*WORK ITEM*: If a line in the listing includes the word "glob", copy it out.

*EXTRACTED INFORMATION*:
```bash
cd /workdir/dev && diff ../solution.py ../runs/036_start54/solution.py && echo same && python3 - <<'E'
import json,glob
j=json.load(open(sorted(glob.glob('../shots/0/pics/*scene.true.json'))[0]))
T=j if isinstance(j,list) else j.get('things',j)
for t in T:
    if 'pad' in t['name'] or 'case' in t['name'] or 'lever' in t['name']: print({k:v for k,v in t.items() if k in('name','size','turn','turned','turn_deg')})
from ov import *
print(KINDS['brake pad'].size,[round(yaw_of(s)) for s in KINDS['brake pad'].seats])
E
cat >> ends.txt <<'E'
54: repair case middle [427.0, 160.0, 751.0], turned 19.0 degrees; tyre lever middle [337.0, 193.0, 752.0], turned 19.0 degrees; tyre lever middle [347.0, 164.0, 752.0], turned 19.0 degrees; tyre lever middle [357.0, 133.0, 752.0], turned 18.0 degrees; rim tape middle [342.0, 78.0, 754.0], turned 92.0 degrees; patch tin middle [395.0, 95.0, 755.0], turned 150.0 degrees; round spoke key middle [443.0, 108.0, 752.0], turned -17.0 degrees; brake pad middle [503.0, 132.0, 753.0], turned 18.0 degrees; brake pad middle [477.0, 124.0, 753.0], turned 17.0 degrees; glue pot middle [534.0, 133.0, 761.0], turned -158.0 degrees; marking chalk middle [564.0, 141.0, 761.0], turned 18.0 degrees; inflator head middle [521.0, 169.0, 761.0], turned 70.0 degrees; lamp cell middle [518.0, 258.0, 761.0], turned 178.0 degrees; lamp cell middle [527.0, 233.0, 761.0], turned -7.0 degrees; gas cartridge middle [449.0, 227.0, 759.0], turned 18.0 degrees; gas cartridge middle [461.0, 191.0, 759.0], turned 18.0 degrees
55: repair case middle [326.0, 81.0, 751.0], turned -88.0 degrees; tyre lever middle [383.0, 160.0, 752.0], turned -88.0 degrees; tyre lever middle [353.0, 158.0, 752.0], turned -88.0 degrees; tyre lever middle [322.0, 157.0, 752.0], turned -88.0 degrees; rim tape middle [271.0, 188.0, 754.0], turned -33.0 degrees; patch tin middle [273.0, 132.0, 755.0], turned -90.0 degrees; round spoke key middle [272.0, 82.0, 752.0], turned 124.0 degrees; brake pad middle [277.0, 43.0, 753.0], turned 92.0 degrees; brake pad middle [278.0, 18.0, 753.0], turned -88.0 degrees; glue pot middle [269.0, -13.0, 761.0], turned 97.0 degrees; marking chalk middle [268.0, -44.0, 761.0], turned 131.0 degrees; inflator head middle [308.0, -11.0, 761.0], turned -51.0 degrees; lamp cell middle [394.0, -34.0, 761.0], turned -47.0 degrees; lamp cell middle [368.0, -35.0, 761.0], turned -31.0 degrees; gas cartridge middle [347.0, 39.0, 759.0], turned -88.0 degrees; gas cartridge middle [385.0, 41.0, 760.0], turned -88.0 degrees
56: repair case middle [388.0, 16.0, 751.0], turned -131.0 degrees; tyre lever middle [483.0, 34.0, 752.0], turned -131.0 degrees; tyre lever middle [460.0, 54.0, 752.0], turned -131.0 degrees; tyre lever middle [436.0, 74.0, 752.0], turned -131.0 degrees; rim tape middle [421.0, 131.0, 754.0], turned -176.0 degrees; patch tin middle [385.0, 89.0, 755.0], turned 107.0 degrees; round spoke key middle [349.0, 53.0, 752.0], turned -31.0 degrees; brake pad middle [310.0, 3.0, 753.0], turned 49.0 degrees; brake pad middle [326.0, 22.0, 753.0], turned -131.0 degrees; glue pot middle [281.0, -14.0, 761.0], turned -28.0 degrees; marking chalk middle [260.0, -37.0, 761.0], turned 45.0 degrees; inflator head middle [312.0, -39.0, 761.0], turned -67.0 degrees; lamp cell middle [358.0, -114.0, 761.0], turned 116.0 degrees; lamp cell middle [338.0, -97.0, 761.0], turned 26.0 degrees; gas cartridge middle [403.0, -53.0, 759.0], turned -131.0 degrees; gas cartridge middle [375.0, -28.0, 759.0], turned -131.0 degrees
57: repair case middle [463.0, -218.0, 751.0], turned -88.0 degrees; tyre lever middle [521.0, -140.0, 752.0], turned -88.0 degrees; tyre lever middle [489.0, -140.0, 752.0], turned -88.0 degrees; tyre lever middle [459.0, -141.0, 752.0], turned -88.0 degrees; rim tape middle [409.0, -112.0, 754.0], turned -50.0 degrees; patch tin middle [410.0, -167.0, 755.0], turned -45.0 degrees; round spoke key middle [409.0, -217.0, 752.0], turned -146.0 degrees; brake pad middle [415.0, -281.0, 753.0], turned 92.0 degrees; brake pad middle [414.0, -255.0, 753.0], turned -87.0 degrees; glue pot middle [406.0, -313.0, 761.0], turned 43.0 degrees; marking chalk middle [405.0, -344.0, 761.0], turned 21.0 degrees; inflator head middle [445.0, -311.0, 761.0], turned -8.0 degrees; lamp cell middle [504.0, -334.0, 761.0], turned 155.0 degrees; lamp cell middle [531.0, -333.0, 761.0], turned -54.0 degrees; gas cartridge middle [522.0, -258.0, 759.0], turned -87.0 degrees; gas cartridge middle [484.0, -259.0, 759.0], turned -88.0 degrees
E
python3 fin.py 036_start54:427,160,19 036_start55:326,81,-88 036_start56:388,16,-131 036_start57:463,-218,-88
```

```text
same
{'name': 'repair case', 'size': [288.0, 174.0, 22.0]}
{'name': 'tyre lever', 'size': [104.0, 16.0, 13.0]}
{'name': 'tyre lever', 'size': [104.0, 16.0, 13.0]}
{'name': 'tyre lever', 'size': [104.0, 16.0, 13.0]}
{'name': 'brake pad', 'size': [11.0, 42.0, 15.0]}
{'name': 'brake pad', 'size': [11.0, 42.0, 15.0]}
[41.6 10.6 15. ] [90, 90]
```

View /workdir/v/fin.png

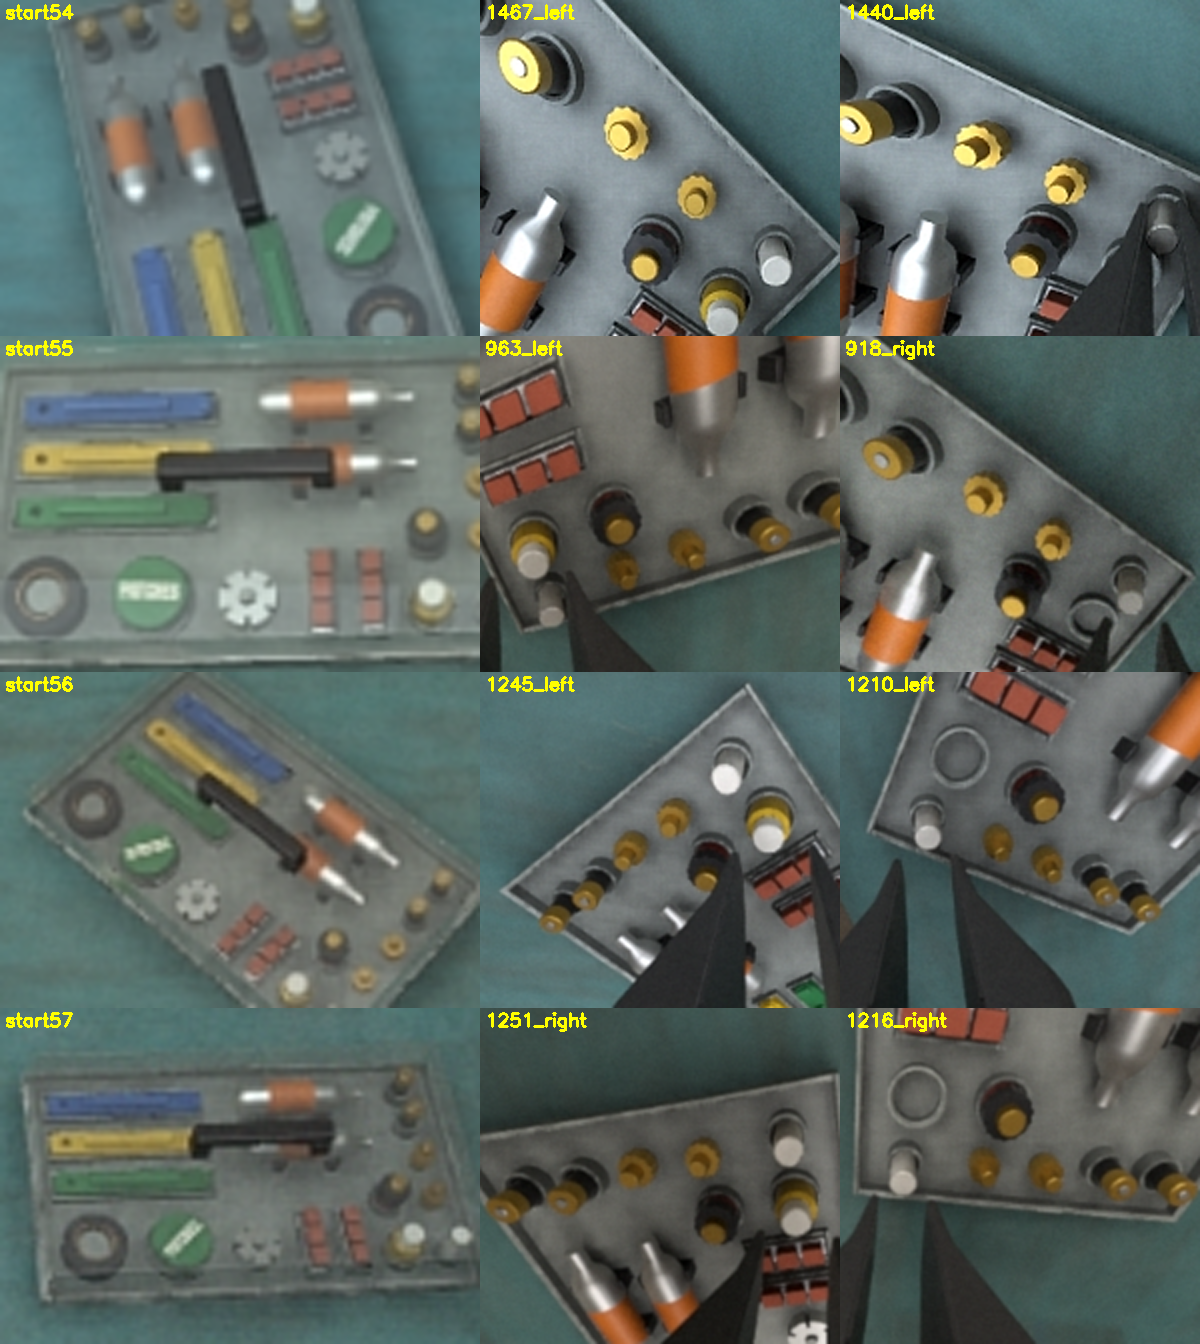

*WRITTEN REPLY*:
import json,glob
j=json.load(open(sorted(glob.glob('../shots/0/pics/*scene.true.json'))[0]))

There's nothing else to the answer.